Italian Vogue and the Myth of the Plus Sized Model

I've written before about how tired and sad I find the current incarnation of American Vogue, and about how I think it might be time for Mrs. Wintour to call it a day. American Vogue is mostly white washed (or appallingly racially insensitive), and filled with spread after spread of white girls leaping into the air in front of plain backgrounds. Mrs. Wintour - stop hiding Grace Coddington's light under a bushel!

Not so with Italian Vogue. This is greatly due to the latitude given to photographer Steven Meisel by editor-in-chief Franca Sozzani. Unlike in the American edition, the editors of Vogue Italia have gone to great lengths to feature a much wider variety of beautiful women than their compatriots in America.

Back in 2008 they came out with what they called the "Black Issue", featuring black models exclusively throughout the magazine - except, of course, in the advertisements, the faces in which were nearly all white, making for a telling juxtaposition. This generated a great deal of talk of steps in the right direction and of exceptionalism both. Over all, the issue was extraordinary and really showed up how narrowly beauty is still construed (Mrs. Prada, take note: I blame you for a lot of it). Also of note - the issue was a blockbuster. Particularly in the United States, it sold and sold and sold and back issues on ebay go for about $80. But, contrary to what naysayers predicted, the magazine has continued to be innovative in their art direction and choice of models, and the magazine, as a whole, is far mare integrated than the norm.

The June 2011 cover and feature spread of Vogue Italia feature what are referred to in the industry as "plus sized models". As most people with an even passing interest in the industry are aware, there has been a great deal of worry over rapidly shrinking models. Women such as Coco Rocha have spoken out about how they have been encouraged to "look anorexic". The problem is simple: models should be pretty much the same size as each other so that they can fit into the samples without much in the way of alterations. That's simple practicality. The question that no one seems to be able to answer is: why do the samples have to be so tiny? There has been a great deal of hand-wringing over the effect on young girls and their perceptions of themselves and unattainable standards. Which brings us to the world of plus size models.

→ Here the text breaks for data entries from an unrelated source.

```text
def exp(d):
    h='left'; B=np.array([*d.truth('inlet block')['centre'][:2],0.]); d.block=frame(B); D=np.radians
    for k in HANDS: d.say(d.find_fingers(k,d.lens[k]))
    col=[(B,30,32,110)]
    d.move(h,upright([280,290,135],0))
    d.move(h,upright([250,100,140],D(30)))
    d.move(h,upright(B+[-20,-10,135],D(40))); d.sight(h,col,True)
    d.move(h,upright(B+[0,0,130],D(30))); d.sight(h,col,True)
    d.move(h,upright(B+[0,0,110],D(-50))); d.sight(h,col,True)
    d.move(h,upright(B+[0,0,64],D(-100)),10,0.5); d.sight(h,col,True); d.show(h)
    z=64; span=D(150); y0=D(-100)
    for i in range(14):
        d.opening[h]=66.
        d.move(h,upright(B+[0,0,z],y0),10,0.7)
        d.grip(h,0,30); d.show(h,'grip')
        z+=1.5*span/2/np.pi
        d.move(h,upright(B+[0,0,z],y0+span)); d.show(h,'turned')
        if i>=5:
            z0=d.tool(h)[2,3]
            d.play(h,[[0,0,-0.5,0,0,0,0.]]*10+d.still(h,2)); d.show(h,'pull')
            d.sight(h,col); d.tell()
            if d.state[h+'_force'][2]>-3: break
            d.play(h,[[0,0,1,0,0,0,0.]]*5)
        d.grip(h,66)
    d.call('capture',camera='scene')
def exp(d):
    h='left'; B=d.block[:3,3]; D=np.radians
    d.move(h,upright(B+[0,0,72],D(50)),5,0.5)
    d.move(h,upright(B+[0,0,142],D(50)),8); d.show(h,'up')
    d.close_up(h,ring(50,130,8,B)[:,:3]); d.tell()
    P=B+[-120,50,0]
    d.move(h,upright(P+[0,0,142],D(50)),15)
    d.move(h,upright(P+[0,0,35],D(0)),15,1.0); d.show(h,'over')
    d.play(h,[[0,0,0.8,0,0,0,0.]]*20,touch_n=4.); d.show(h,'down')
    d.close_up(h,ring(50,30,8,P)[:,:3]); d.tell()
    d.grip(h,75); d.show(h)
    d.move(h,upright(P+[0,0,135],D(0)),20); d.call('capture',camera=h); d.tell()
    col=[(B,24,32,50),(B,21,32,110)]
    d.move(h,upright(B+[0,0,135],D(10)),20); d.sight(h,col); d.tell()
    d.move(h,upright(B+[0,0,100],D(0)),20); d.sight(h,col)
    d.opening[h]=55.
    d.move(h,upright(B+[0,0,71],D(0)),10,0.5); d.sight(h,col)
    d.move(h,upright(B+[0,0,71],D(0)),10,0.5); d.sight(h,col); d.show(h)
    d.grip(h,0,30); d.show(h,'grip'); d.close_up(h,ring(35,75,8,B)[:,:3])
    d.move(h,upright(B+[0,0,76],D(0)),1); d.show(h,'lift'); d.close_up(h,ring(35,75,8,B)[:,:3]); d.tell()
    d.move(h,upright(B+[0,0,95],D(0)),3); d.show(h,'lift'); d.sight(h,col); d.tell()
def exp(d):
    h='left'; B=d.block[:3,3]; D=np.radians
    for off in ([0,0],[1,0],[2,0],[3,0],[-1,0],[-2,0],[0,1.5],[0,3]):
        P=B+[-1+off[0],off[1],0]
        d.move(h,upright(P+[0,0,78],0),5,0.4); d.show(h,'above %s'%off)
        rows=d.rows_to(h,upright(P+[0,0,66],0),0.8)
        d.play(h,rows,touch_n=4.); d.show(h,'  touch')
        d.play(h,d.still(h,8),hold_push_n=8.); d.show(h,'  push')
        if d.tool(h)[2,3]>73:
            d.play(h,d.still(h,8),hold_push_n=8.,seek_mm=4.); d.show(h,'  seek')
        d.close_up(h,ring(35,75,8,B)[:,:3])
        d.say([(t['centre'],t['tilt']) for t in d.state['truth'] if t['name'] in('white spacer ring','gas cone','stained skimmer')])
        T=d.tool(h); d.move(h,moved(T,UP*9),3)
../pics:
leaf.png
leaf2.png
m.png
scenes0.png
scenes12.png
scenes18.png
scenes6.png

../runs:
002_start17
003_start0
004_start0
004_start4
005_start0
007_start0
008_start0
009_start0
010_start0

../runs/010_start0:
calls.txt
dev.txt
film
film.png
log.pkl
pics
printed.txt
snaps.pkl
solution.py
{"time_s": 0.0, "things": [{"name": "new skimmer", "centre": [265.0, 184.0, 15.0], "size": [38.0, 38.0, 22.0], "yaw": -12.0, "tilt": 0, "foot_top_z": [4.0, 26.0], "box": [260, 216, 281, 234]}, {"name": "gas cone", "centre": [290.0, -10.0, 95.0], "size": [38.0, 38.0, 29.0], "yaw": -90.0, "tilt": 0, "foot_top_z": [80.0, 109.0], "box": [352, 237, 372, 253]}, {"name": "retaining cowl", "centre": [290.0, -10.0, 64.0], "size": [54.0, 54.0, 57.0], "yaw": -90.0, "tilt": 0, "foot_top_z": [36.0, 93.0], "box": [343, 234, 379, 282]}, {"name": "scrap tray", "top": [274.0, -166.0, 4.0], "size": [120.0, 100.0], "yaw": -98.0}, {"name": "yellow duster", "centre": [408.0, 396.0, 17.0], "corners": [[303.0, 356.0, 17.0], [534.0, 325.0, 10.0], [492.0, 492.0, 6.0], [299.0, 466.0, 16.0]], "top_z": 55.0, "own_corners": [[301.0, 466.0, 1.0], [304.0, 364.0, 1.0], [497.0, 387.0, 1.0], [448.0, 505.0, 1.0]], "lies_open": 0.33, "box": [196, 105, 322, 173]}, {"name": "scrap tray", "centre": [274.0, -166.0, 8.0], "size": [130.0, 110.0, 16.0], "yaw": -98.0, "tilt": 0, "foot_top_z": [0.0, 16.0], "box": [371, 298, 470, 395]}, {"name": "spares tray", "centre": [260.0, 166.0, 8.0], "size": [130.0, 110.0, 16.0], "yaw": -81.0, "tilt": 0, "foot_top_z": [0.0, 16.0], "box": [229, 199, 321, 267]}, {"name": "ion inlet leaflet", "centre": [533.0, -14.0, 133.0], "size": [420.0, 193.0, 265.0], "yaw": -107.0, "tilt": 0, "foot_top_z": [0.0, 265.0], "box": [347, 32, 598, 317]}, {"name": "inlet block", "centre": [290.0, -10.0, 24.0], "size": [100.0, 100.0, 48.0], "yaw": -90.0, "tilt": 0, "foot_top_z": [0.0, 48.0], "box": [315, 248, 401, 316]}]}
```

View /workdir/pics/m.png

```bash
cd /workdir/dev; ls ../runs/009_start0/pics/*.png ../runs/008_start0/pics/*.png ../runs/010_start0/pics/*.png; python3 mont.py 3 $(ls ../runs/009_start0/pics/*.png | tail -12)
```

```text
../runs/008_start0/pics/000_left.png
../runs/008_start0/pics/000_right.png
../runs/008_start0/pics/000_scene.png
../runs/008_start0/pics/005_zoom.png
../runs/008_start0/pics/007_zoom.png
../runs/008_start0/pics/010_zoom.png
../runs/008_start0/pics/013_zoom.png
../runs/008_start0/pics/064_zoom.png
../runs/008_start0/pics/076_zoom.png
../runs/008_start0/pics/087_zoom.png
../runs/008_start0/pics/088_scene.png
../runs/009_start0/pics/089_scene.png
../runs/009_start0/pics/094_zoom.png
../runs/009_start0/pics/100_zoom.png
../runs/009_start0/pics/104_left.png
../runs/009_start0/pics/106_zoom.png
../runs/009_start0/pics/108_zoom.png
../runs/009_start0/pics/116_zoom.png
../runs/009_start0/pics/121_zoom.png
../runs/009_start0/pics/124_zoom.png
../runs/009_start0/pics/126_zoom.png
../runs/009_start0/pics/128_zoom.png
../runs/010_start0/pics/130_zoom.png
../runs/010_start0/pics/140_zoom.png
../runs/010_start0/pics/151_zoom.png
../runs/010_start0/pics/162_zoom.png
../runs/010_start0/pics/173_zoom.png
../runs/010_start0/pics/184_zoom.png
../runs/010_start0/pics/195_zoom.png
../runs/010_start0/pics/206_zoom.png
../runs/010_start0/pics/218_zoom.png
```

Like all models, the plus sized ones are beautiful, tall and pretty much flawless. The average size is an American 10 or 12 for plus size models (but these aren't, as some of you might know, actual plus sizes), and they work mostly modeling larger sized clothes or for print advertisements for various products. Rarely will you see a plus-sized model in a mainstream fashion magazine. But this is slowly changing. Glamour Magazine has started featuring larger sized models in recent years, and a few other magazines have followed suit. And then the most maddening thing of all happened. People started hand-wringing over the fact that plus-sized models might lead young people to believe that unhealthy life-styles are okay.

This made me want to bang my head against my desk until I bled.

If there's one thing (well, one thing among many) I'd like to get through the world's thick, stupid head, it's that aesthetics and fashion are separate from obesity and ill-health. Plus sized models are fit and healthy (unless they have some sort of underlying health problem we don't know anything about as we don't know these people, but that goes for, like, everyone). The only realm in which these women are considered outsized is in the world of very high fashion. Because they cannot, just like all the rest of us, fit into tiny sample sizes. They are not obese, unhealthy, over-weight or anything other than professionally gorgeous. I am completely mystified how anyone could thing that the picture above left could lead any vulnerable young woman down the sad road to obesity and horror (there's much sarcasm here).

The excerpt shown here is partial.